Harlum was born at 35 weeks and was poorly from birth. After a stay in hospital we took him home, unaware that anything major was wrong with him. When he was 6 weeks old he was re-admitted into hospital with jerking movements, further tests all came back negative but he was continued to be monitored by a consultant every 3 months.
It wasn't long before he was diagnosed with Cerebral Palsy and a few months later with Dystonia.
Harlum takes Sinimet, baclofen, cetirizine, sodium picosulphate and movicol. He has had several courses of botox as well as surgery in early 2010 to release the psoas tendons, none of which have worked.
Harlum uses a powered wheelchair to get around and attends the local village mainstream school with full time support.

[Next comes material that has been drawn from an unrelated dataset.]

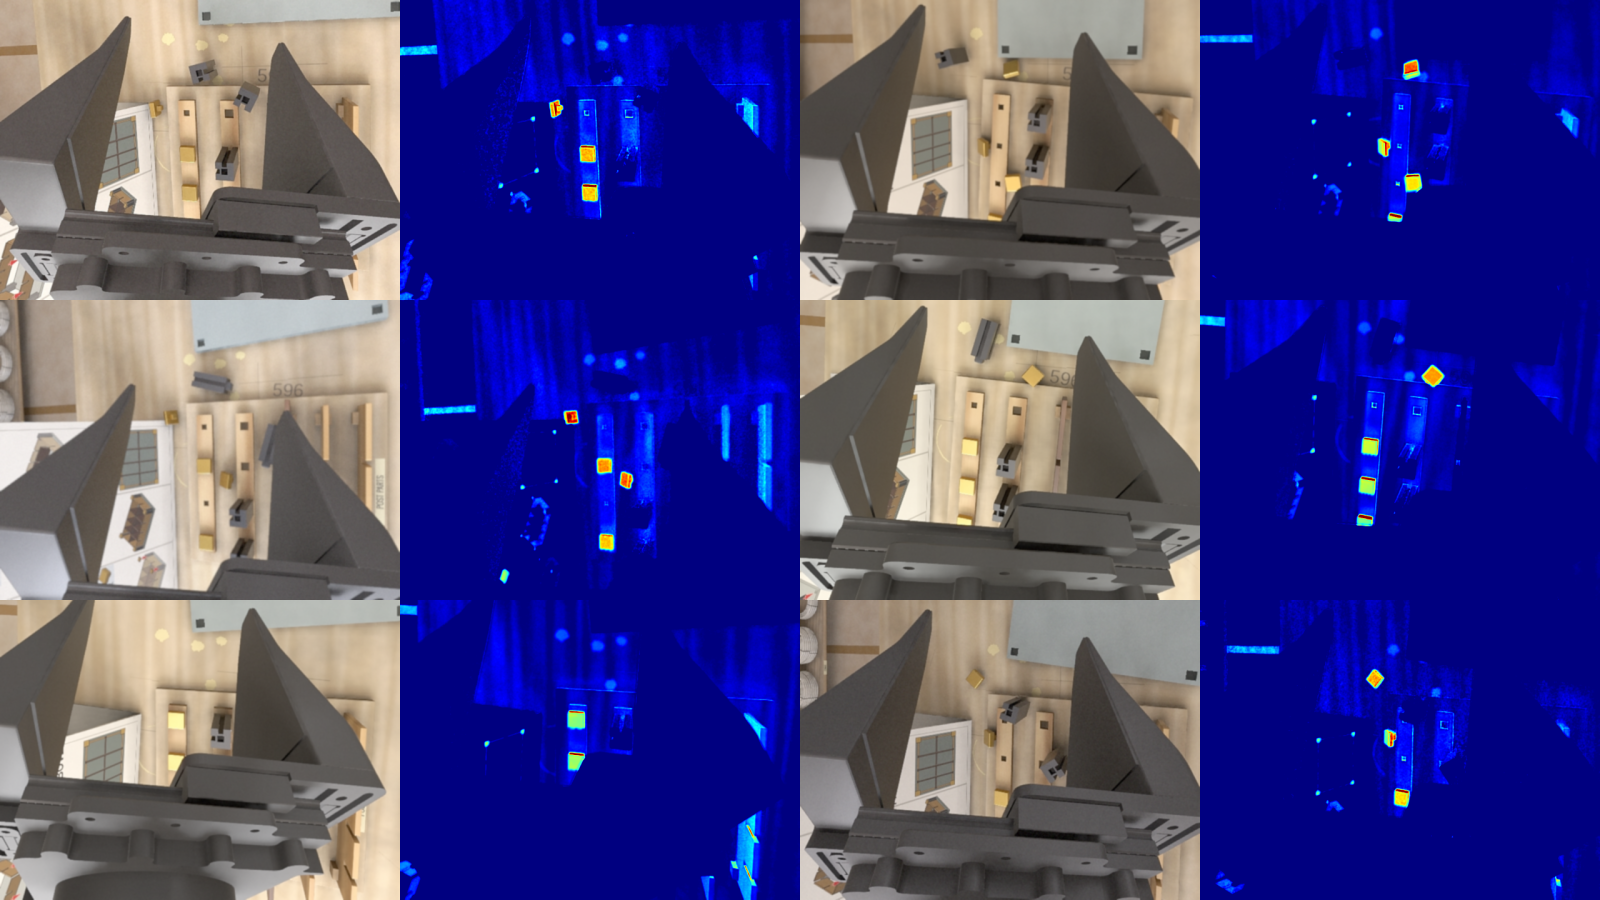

When Harlum was 4 his sister Tahlia-Annikki was born and it wasn't long before she too was diagnosed with Cerebral Palsy. In September 2010 it was decided that they had a genetic condition similar to Cp and Harlum underwent further inverstigations to determin what condition they had, these included skin and muscle biopsy, lots of blood tests repeated MRI scand of head and spine and a lumber punture.
In June this year (2011) we got the results back and so far we still are unclear what diagnosis they have, Harlum has since had more tests done.
What is clear is that they both have the same condition and we hope to find a diagnosis and appropiate treatment in the future, until then we are uncertain what the future holds for them, but they carry on smiling.